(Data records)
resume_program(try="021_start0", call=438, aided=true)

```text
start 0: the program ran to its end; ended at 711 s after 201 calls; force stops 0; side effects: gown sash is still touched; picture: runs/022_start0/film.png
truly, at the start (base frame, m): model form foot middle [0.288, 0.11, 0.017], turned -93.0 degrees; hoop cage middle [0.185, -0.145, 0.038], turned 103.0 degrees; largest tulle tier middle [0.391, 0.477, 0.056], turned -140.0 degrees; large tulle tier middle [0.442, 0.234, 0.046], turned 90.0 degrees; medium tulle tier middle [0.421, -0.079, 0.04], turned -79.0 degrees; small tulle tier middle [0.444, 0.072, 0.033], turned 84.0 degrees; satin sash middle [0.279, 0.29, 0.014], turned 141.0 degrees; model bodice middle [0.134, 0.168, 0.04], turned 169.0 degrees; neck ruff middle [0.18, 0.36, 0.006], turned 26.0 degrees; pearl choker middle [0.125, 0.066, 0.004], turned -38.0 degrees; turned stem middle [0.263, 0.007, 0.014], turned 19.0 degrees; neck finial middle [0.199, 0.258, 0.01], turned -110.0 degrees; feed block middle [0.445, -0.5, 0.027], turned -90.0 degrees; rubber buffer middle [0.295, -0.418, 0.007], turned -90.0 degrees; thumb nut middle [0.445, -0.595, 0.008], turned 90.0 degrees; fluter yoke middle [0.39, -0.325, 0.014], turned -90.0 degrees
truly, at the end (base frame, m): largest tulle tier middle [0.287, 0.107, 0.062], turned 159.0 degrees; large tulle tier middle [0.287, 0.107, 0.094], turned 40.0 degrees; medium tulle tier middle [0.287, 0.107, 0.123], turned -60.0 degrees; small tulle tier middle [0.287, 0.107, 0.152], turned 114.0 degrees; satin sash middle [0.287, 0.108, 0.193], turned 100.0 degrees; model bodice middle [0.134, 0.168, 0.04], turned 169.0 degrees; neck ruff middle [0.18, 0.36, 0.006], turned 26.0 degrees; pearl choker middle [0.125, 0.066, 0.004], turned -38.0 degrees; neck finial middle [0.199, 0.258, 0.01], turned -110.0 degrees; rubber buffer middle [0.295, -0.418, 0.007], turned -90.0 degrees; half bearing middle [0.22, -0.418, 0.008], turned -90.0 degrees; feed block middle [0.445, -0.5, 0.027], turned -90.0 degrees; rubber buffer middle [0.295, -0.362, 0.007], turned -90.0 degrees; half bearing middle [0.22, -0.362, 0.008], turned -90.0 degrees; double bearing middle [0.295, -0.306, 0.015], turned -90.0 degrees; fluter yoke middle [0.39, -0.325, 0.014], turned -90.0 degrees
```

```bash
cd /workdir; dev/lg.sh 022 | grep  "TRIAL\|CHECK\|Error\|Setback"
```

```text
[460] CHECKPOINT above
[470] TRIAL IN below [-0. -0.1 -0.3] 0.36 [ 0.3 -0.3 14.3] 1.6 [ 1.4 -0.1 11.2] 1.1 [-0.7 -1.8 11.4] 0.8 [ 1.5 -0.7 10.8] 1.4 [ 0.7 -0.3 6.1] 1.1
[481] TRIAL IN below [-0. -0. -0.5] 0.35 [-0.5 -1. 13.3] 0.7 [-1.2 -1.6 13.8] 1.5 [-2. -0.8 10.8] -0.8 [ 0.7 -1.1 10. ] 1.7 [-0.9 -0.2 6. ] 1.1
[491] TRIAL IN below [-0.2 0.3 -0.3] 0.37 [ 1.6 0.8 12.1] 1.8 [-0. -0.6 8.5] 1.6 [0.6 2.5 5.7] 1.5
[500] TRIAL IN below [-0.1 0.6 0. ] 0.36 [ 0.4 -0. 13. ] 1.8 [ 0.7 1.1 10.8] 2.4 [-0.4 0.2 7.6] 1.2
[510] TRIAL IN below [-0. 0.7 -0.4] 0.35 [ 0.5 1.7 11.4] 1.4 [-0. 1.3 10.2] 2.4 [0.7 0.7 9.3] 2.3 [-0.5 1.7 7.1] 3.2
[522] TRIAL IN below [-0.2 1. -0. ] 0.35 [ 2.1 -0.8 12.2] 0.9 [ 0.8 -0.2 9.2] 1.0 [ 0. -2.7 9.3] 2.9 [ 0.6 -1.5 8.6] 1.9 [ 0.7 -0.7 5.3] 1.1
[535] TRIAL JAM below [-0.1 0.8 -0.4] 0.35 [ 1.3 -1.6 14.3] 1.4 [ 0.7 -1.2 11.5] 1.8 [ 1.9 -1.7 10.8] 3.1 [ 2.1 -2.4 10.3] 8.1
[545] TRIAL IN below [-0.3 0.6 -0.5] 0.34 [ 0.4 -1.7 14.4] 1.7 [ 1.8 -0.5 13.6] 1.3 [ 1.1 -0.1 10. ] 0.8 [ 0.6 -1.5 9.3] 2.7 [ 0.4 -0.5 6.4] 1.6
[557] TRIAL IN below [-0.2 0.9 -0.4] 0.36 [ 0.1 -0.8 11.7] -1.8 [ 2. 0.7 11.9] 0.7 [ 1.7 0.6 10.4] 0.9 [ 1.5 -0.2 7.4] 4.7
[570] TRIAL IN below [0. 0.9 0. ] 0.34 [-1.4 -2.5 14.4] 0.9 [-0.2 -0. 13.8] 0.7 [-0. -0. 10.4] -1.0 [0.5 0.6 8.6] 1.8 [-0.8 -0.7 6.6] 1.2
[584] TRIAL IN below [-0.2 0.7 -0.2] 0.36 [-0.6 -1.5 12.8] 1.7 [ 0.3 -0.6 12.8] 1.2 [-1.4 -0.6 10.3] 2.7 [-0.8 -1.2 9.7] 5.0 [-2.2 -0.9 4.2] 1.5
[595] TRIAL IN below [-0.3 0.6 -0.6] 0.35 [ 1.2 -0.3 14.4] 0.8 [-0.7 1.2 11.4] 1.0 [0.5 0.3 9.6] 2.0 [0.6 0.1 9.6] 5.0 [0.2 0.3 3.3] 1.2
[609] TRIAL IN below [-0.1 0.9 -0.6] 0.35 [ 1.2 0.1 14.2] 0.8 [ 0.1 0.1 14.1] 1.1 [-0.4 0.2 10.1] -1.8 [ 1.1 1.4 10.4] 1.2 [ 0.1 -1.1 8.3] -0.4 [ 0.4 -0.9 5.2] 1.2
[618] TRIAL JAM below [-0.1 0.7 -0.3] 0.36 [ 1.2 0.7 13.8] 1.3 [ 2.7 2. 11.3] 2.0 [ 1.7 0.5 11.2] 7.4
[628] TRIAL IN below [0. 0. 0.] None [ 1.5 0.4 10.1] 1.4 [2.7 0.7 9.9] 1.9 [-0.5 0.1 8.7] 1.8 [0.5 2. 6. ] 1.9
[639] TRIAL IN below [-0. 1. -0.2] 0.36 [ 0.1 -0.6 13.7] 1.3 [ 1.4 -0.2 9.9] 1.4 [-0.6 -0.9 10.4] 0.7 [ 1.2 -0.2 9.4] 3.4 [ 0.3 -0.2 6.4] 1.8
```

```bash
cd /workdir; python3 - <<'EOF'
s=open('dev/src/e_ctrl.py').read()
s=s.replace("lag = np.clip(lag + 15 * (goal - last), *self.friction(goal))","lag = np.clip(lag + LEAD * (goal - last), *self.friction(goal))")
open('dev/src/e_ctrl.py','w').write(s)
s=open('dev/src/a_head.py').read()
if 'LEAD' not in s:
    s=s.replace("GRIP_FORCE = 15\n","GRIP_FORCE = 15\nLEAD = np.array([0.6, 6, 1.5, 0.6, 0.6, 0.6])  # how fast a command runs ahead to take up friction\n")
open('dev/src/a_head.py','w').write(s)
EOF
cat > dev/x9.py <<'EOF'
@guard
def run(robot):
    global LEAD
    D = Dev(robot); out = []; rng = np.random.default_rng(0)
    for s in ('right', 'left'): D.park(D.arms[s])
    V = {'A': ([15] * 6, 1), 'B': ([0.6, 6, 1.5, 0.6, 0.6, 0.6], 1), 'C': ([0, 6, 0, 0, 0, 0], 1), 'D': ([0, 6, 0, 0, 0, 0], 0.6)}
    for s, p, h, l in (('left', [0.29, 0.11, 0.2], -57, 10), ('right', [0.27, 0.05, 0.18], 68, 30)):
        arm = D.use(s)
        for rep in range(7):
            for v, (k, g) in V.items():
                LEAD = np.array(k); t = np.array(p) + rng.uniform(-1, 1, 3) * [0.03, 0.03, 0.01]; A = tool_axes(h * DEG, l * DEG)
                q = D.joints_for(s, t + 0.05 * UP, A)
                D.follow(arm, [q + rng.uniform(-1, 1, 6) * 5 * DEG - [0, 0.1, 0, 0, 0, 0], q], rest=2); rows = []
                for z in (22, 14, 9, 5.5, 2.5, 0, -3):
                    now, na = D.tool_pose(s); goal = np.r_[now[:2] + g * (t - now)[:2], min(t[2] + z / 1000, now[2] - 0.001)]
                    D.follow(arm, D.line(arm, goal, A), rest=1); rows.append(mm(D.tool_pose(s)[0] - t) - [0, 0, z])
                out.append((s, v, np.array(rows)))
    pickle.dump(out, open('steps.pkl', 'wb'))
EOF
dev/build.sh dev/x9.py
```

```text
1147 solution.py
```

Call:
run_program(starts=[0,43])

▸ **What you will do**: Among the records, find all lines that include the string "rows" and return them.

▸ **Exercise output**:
                D.follow(arm, [q + rng.uniform(-1, 1, 6) * 5 * DEG - [0, 0.1, 0, 0, 0, 0], q], rest=2); rows = []
                    D.follow(arm, D.line(arm, goal, A), rest=1); rows.append(mm(D.tool_pose(s)[0] - t) - [0, 0, z])
                out.append((s, v, np.array(rows)))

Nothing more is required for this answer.